In western Miami-Dade, Braddock High opened in 1990 with about 3,800 students, 800 more than the school's building capacity. North of Miami Lakes, Joella Good Elementary opened in 1990 at 350 students over capacity. Near west Kendall, Howard Doolin Middle opened with about 400 students too many.

Education experts are increasingly pushing for smaller schools, but some parents say the School Board should have built campuses that matched the needs of a growing community.

In the bustling neighborhoods of northwest Miami-Dade, Christopher McCarthy spent six years squeezed into Palm Springs North Elementary. He studied state capitols in a cramped portable classroom, took gym in a backyard without a ball field and shared a computer in a lab often too small for his class.
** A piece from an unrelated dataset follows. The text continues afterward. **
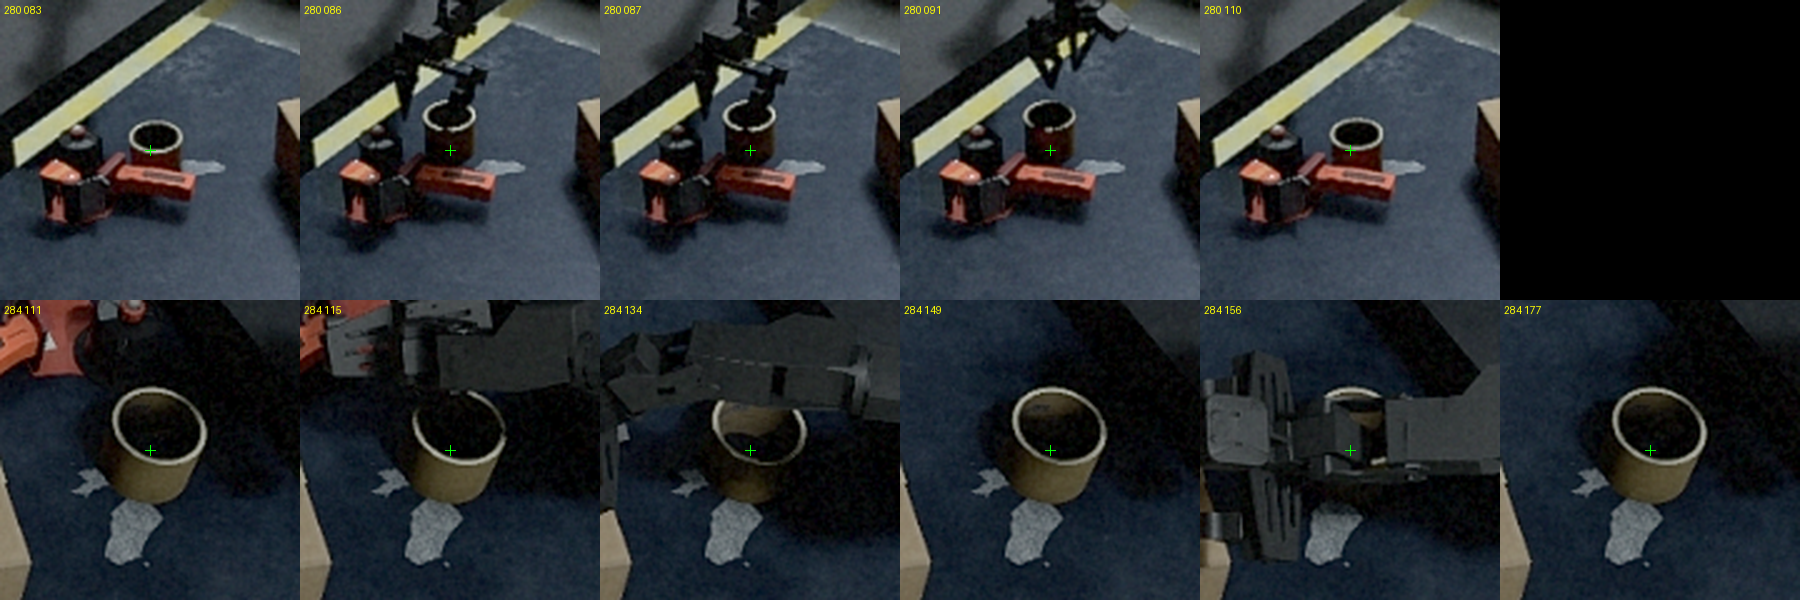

Middle school was supposed to be different. Lawton Chiles Middle School opened three years ago on a sprawling campus without a single portable.

But more than 1,400 students showed up for class that year, about 100 more than the school's building capacity. By the second year, enrollment surged to almost 1,900 - 600 over capacity. Students crammed into storage rooms and offices, and 12-year-old Christopher in the first days of school sprinted to his packed civics class in case he couldn't find a desk.

"This school opened overcrowded. There should have been portables sitting there before the school opened up, " said Christopher's mother, Diana. "Somebody dropped the ball." Last June, the board voted to build bigger schools: elementary schools for 1,500 students, middle schools for 2,100 and high schools for 3,600.

Pérez said she doesn't like the idea but she voted for it because she wants to quickly ease crowding.

"We're put in a very difficult position, because this isn't ideal, " she says. "But [the district staff] comes to us and and tells us this is all because of the mistakes of the past and that this is the best we can do for students. . . . It's always like an urgency and an emergency."

The Legislature this year started requiring smaller schools, but Miami-Dade has permission to build larger campuses, and later break them up into smaller schools. "Even though the concept of smaller schools is great, Okaloosa County can do that, not Dade, Broward, Orange and other high-growth counties, " said Victor Alonso, with the district's planning office.